This work addresses the vulnerability of private retrieval data in Retrieval-Augmented Generation (RAG) systems to data extraction attacks. We propose a transferable, multi-model adversarial attack framework that optimizes universal adversarial strings continuously—bypassing hand-crafted prompts—to compel large language models (LLMs) to verbatim output sensitive retrieved content. Our key contributions are: (1) the first joint gradient-based optimization mechanism across heterogeneous LLM architectures; (2) a retrieval-content amplification strategy leveraging initial-token importance to enhance cross-model generalizability; and (3) a hybrid probing approach integrating white-box and gray-box analysis with token-importance weighting. Evaluated on multiple LLMs and RAG benchmarks, our method significantly outperforms hand-crafted prompting and single-model optimization baselines, achieving high attack success rates even against unseen models. The results expose critical vulnerabilities in RAG’s internal response generation mechanisms.
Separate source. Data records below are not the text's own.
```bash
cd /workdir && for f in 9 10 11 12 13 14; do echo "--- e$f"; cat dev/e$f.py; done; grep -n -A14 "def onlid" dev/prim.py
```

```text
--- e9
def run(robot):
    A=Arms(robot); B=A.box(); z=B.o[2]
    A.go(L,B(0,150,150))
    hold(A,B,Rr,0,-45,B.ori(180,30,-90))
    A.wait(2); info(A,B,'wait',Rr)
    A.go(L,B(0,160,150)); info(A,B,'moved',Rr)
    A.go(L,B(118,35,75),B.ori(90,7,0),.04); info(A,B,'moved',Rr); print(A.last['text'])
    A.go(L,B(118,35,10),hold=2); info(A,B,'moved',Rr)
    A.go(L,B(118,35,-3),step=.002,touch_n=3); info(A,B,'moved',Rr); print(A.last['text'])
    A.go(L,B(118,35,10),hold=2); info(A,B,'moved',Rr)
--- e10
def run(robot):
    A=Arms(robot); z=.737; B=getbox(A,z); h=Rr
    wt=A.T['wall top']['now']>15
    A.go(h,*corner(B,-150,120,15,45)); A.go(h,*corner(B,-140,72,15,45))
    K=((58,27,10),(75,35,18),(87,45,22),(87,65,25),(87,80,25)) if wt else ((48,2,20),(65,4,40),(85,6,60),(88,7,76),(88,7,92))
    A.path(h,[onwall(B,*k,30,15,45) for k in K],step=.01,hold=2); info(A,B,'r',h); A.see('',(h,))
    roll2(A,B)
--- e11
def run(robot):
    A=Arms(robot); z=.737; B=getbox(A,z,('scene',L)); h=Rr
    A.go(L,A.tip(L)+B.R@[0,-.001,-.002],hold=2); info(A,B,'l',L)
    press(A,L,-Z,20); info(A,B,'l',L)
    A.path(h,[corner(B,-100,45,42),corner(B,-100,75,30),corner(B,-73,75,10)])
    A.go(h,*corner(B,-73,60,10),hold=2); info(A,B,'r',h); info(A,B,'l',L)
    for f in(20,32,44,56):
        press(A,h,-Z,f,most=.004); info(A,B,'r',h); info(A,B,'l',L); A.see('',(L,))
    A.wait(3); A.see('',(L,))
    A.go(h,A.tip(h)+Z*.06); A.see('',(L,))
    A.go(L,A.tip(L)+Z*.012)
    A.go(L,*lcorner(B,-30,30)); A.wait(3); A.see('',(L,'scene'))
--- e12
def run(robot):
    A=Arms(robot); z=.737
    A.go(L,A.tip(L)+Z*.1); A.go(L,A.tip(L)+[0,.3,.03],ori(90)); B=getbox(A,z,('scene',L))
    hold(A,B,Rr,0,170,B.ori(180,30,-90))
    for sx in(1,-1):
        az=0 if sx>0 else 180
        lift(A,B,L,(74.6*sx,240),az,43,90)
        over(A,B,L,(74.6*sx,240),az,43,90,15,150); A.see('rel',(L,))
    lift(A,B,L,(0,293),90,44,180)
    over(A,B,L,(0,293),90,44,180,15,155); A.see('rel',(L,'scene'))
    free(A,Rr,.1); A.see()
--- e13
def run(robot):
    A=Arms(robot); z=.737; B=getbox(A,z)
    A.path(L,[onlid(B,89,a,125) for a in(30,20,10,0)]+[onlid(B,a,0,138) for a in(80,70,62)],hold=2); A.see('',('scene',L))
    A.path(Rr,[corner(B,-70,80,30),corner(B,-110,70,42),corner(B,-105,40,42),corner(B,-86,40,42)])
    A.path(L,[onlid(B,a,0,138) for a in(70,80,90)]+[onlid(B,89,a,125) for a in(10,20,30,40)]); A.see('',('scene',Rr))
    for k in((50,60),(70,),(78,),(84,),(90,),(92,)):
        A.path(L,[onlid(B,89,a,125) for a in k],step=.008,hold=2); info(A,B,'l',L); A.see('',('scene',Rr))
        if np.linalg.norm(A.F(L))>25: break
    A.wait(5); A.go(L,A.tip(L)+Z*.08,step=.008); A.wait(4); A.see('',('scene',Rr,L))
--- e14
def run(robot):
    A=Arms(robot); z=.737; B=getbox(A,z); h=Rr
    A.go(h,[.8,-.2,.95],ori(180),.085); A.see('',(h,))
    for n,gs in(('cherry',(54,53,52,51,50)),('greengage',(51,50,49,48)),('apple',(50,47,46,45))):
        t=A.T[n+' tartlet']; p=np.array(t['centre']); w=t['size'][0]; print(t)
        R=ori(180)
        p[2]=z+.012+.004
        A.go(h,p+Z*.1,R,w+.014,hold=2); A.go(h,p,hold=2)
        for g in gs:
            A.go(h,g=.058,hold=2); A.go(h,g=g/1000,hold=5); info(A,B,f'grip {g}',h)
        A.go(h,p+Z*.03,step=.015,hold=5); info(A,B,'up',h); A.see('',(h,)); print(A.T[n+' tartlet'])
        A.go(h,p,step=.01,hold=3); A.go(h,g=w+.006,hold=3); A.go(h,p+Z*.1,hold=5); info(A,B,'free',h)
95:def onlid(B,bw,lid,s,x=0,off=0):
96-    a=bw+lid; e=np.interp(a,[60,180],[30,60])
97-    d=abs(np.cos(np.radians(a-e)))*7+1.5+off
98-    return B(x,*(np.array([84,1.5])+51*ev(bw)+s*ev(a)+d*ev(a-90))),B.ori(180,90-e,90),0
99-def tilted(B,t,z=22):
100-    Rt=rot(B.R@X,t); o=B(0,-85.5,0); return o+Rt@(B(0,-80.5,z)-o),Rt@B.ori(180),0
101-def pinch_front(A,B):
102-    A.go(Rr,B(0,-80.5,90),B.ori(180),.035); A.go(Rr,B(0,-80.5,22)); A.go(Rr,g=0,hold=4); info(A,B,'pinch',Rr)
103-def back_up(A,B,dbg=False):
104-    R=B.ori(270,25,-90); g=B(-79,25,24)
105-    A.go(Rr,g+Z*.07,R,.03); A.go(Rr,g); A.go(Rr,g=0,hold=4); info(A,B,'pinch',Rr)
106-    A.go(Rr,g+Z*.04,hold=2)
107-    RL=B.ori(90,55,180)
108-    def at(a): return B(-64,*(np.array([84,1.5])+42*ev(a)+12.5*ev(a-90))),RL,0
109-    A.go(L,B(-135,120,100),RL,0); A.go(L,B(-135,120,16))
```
Retrieval-Augmented Generation (RAG) offers a solution to mitigate hallucinations in Large Language Models (LLMs) by grounding their outputs to knowledge retrieved from external sources. The use of private resources and data in constructing these external data stores can expose them to risks of extraction attacks, in which attackers attempt to steal data from these private databases. Existing RAG extraction attacks often rely on manually crafted prompts, which limit their effectiveness. In this paper, we introduce a framework called MARAGE for optimizing an adversarial string that, when appended to user queries submitted to a target RAG system, causes outputs containing the retrieved RAG data verbatim. MARAGE leverages a continuous optimization scheme that integrates gradients from multiple models with different architectures simultaneously to enhance the transferability of the optimized string to unseen models. Additionally, we propose a strategy that emphasizes the initial tokens in the target RAG data, further improving the attack's generalizability. Evaluations show that MARAGE consistently outperforms both manual and optimization-based baselines across multiple LLMs and RAG datasets, while maintaining robust transferability to previously unseen models. Moreover, we conduct probing tasks to shed light on the reasons why MARAGE is more effective compared to the baselines and to analyze the impact of our approach on the model's internal state.